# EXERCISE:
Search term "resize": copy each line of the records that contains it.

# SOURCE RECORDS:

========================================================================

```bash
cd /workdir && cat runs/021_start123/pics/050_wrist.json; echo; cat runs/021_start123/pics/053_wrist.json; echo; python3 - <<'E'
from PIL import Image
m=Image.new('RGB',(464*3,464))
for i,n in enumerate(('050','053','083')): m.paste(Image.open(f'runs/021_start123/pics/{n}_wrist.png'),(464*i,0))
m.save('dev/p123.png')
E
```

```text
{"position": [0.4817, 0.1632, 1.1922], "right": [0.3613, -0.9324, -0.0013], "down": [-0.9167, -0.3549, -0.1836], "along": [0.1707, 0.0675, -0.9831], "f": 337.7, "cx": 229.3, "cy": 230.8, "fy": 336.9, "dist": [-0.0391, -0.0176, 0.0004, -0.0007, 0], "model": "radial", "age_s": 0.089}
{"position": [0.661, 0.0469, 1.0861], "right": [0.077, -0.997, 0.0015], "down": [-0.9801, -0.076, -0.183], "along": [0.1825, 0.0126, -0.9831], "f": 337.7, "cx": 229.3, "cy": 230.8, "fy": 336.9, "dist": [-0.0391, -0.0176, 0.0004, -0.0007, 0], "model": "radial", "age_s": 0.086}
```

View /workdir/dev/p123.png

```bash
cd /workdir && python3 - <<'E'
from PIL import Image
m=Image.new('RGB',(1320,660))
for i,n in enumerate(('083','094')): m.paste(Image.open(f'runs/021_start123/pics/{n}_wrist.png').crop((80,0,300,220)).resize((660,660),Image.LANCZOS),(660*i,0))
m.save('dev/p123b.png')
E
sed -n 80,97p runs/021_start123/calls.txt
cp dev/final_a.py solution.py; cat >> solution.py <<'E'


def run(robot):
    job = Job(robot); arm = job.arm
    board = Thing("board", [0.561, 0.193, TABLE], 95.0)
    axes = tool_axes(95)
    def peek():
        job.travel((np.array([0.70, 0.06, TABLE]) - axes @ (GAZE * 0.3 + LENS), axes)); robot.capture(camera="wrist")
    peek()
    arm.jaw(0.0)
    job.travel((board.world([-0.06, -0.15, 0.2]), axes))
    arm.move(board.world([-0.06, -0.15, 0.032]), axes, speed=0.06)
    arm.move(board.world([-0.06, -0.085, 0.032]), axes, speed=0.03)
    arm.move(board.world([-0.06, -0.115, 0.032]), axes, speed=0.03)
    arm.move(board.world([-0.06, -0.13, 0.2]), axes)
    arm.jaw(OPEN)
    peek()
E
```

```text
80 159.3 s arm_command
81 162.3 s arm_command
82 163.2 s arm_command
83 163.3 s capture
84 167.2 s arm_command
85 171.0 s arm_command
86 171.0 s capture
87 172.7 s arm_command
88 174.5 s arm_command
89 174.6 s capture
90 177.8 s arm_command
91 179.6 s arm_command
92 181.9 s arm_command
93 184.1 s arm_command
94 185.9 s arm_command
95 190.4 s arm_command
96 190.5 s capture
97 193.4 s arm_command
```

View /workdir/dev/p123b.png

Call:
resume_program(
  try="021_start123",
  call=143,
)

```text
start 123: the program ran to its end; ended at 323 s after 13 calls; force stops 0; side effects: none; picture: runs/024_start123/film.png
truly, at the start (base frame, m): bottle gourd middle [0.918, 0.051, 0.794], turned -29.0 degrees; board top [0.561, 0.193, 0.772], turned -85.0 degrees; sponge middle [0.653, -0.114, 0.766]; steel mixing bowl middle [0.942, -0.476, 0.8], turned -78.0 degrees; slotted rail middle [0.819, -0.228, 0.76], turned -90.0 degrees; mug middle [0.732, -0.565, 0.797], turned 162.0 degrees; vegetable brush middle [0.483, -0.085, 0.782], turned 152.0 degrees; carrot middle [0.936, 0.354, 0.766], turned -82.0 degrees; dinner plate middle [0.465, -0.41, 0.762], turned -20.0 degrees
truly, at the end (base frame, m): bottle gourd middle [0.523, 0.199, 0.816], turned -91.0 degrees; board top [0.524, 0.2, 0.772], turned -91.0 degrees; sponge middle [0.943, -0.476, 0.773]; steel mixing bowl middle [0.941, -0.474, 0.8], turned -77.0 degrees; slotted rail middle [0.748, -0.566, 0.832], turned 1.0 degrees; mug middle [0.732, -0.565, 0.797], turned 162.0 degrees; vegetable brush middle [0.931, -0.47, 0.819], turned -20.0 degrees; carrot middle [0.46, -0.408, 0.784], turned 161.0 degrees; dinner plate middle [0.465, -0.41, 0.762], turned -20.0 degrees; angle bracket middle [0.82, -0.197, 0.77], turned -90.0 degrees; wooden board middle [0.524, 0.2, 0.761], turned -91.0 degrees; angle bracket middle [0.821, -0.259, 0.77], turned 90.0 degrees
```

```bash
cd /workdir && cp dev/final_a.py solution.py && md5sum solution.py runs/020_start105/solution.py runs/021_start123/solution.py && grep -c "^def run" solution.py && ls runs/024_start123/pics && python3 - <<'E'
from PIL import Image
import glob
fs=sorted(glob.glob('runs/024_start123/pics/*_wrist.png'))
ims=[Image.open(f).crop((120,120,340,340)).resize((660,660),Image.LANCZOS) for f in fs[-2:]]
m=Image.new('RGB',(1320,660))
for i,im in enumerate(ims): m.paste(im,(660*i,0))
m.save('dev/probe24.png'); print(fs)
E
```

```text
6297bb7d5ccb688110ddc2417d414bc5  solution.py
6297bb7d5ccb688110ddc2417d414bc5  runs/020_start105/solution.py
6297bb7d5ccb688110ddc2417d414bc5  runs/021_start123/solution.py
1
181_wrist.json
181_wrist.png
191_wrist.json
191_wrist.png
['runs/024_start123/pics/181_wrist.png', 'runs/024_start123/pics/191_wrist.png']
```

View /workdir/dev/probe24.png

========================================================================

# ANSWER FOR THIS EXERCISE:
for i,n in enumerate(('083','094')): m.paste(Image.open(f'runs/021_start123/pics/{n}_wrist.png').crop((80,0,300,220)).resize((660,660),Image.LANCZOS),(660*i,0))
ims=[Image.open(f).crop((120,120,340,340)).resize((660,660),Image.LANCZOS) for f in fs[-2:]]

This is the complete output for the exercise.